V

Tomaron el colectivo 114 en Zelarrayán y Albariño y no se bajaron hasta cruzar el ferrocarril Sarmiento en avenida Segurola. Retrocedieron unos metros y se metieron por el espacio que había entre los muros de los edificios y las vías. Hacía calor. El sol del mediodía pegaba a pleno y, si bien el verano todavía no había llegado, ya se hacía sentir. Dientes y el Peque llevaban puestas las camisetas de Atlanta que Superchica les había hecho llegar. Martina llevaba una remera negra que decía en grande «Los Piojos» y en pequeño «Civilización». Tenía un dibujo extraño, como un rostro algo diabólico.

Caminaban arrastrando los pies o pateando el canto rodado. Las vías, como el cielo, estaban despejadas y los rieles brillaban con el reflejo de los rayos solares.

—No sé por qué usan la camiseta de Atlanta.

—Es regalo de Superchica.

—Ah, esa. A mí solamente me trajo unos bombones de chocolate.

—Vos no sos del superequipo, como tu papá y nosotros.

—Y a mí qué.

Caminaron unos metros más y se detuvieron para ponerse debajo de la sombra que proyectaban unos árboles.

—Bueno —dijo Martina suspirando profundo y como continuando una conversación vieja—, ¿cómo era al final?

Dientes y el Peque salieron de la sombra y se pararon sobre las vías.

—¿Ves? Así. Nos poníamos uno al lado del otro.

Se paraban como arqueros atentos antes de un tiro libre.

—Los dos a la misma altura. No se podía retroceder ni adelantar.

—Y el tren lo veías venir de lejos porque tiene una luz adelante.

—Un farol enorme.

—No, eran dos luces.

—Y había que aguantar.

—Lo más que pudieras. Sin cagarte en las patas.

—Después, cuando tenías el tren bien pero bien cerca, te tirabas para el costado. Así.

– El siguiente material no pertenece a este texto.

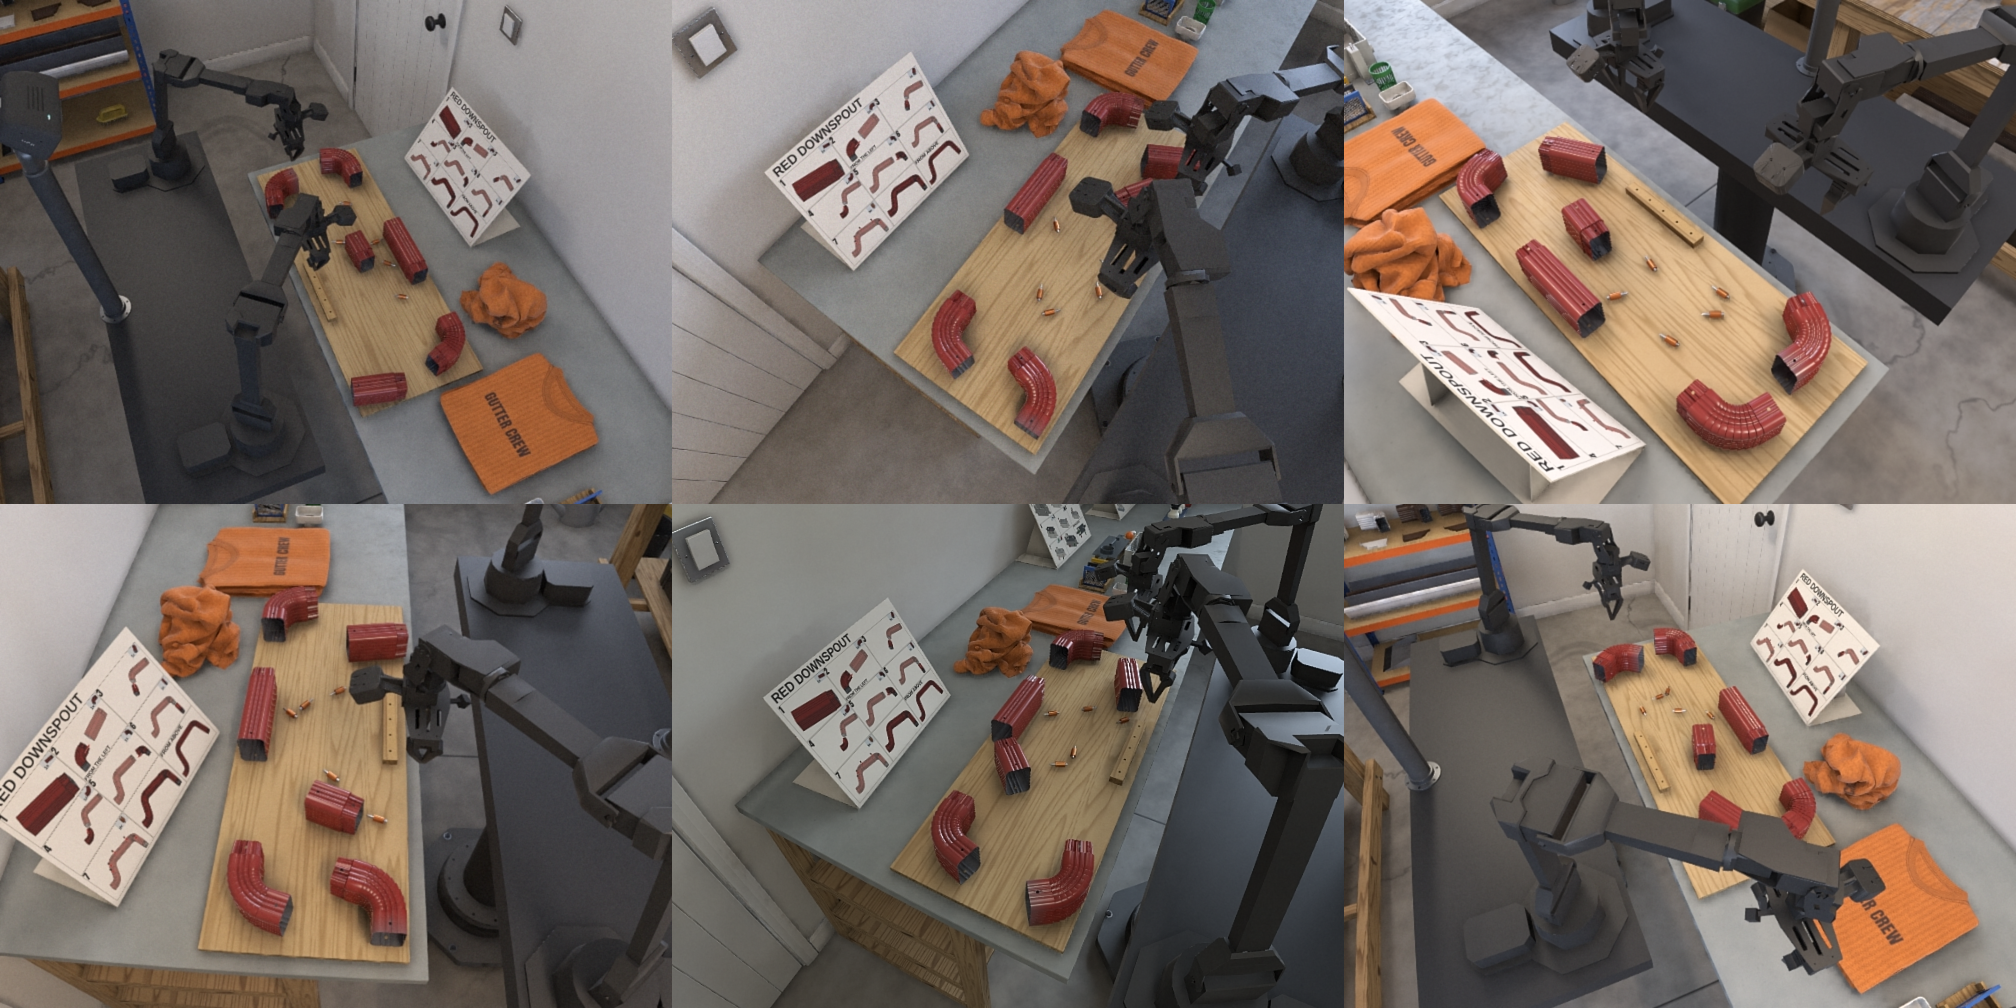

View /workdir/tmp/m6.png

Y Dientes pegó un salto y se revolcó por el suelo. El Peque luego hizo lo mismo, pero cayó sobre los durmientes de la otra vía. Se levantaron y miraron a Martina como esperando su aprobación o su admiración.

—Una pavada.

—Vos lo decís porque no lo hiciste. Por algo nunca traían mujeres al salto.

—Era para hombres, nenita.

—Ah, justo ustedes. ¡Superchica, salvame, Superchica!

—Ese fue Dientes.

—Yo no grité así. Apareció sola cuando corría.

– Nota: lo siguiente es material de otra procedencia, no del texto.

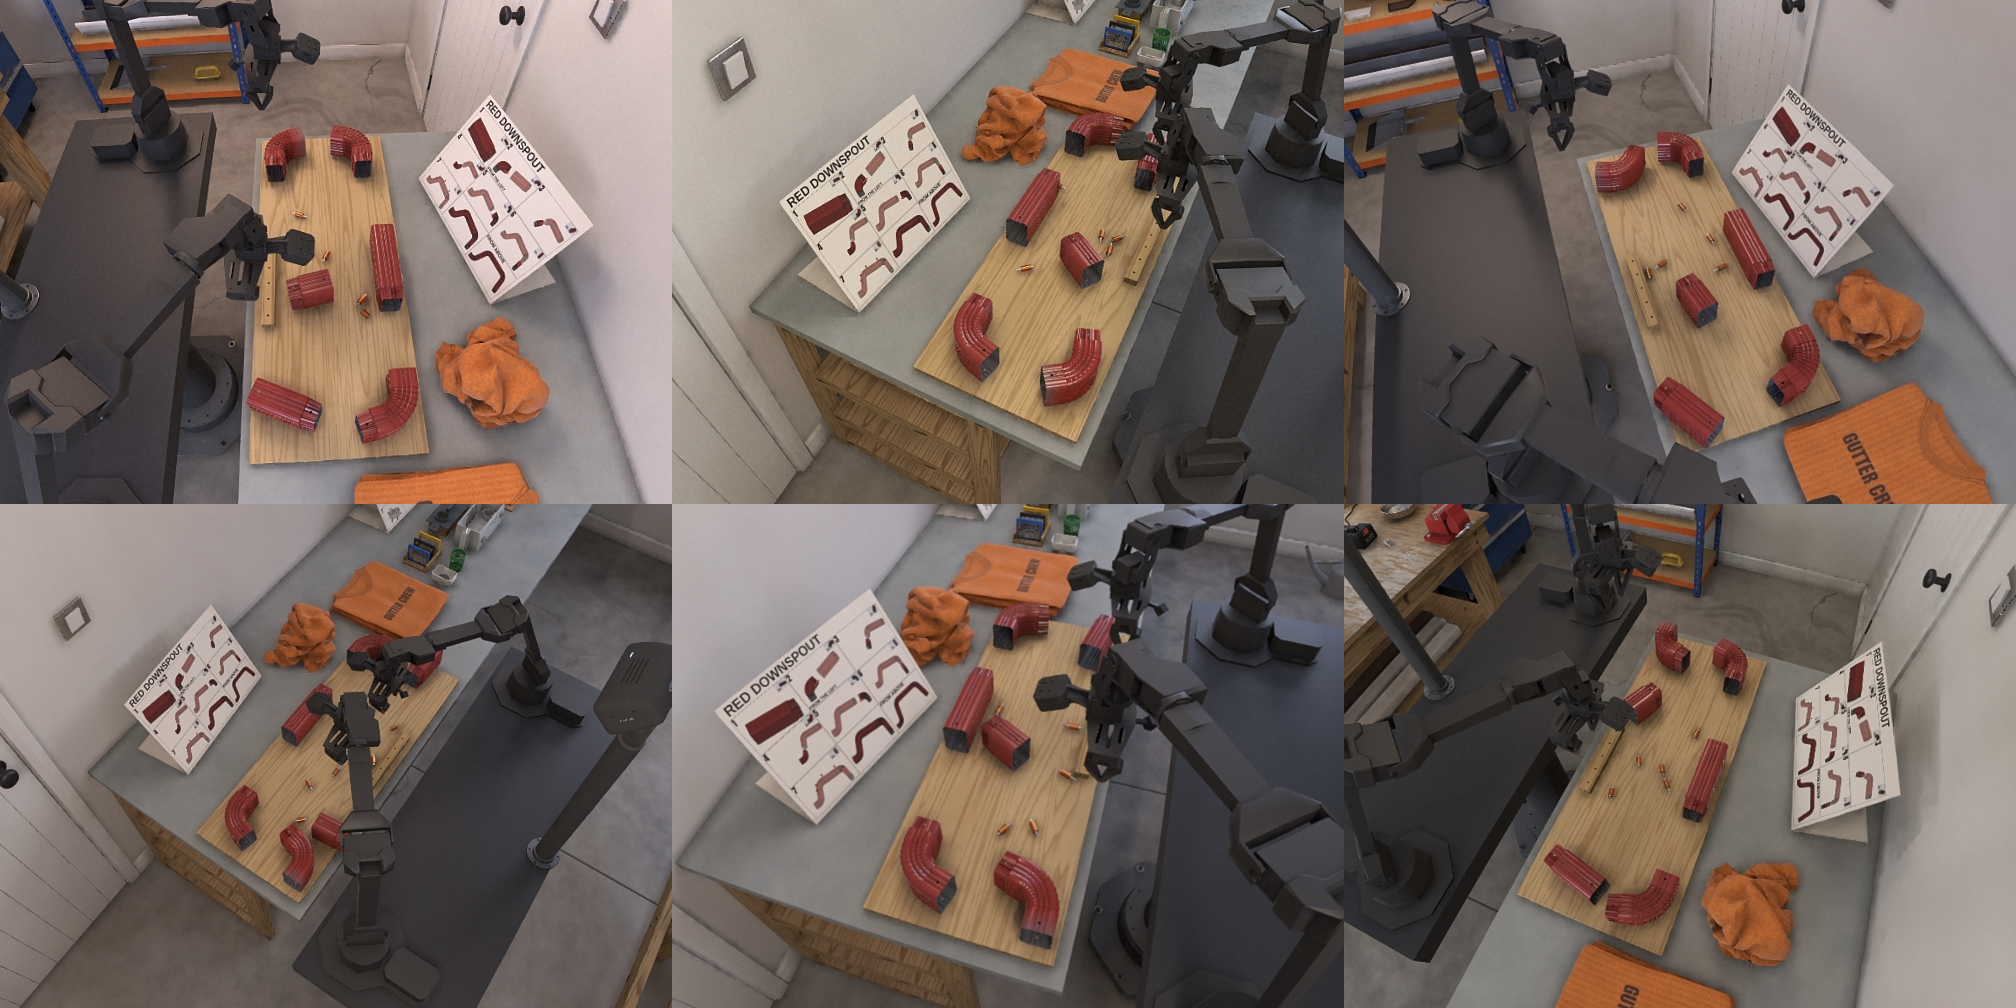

A lo lejos, en dirección a Plaza Miserere se veía un tren. Dientes y el Peque fueron hacia donde estaba Martina y se quedaron ahí. El tren se acercaba y los chicos lo miraban en silencio. Cuando llegó a la altura de ellos hizo un ruido atronador y el piso tembló debajo de los tres. Apenas podía verse la gente sentada mirando por las ventanillas de los vagones. La formación pasó completa levantando un viento cálido. Dientes agarró un canto rodado y lo revoleó lejos en dirección al tren. Después el Peque hizo lo mismo.

—Te gané. Lo tiré más lejos.

—¿Vamos? —dijo Martina.

Desanduvieron el camino de grava. El Peque jugaba en medio de las vías a no pisar los durmientes. Dientes y Martina no le prestaban atención. Llegaron al paso a nivel y doblaron hacia la derecha. Alguien vio de dónde venían y les gritó:

—No hay que meterse en las vías, es peligroso.

Dijeron que sí para que no les siguieran dando una lección y continuaron caminando. Por la calle Yerbal pasaban autos y la gente transitaba con el ritmo cansino típico de los mediodías calurosos.

—Tengo diez pesos —dijo Dientes sacando un billete arrugado del bolsillo—. Podemos comprar una Coca o tres helados de agua.

—Coca.

—Coca.

—¿Acá o volvemos?

—Volvamos a casa —dijo Martina.

Fueron hacia la parada del colectivo contando las monedas para el pasaje de vuelta. Dientes de un lado, el Peque del otro y Martina en el medio. Arrastraban los pies y miraban la ciudad y a la gente con indiferencia.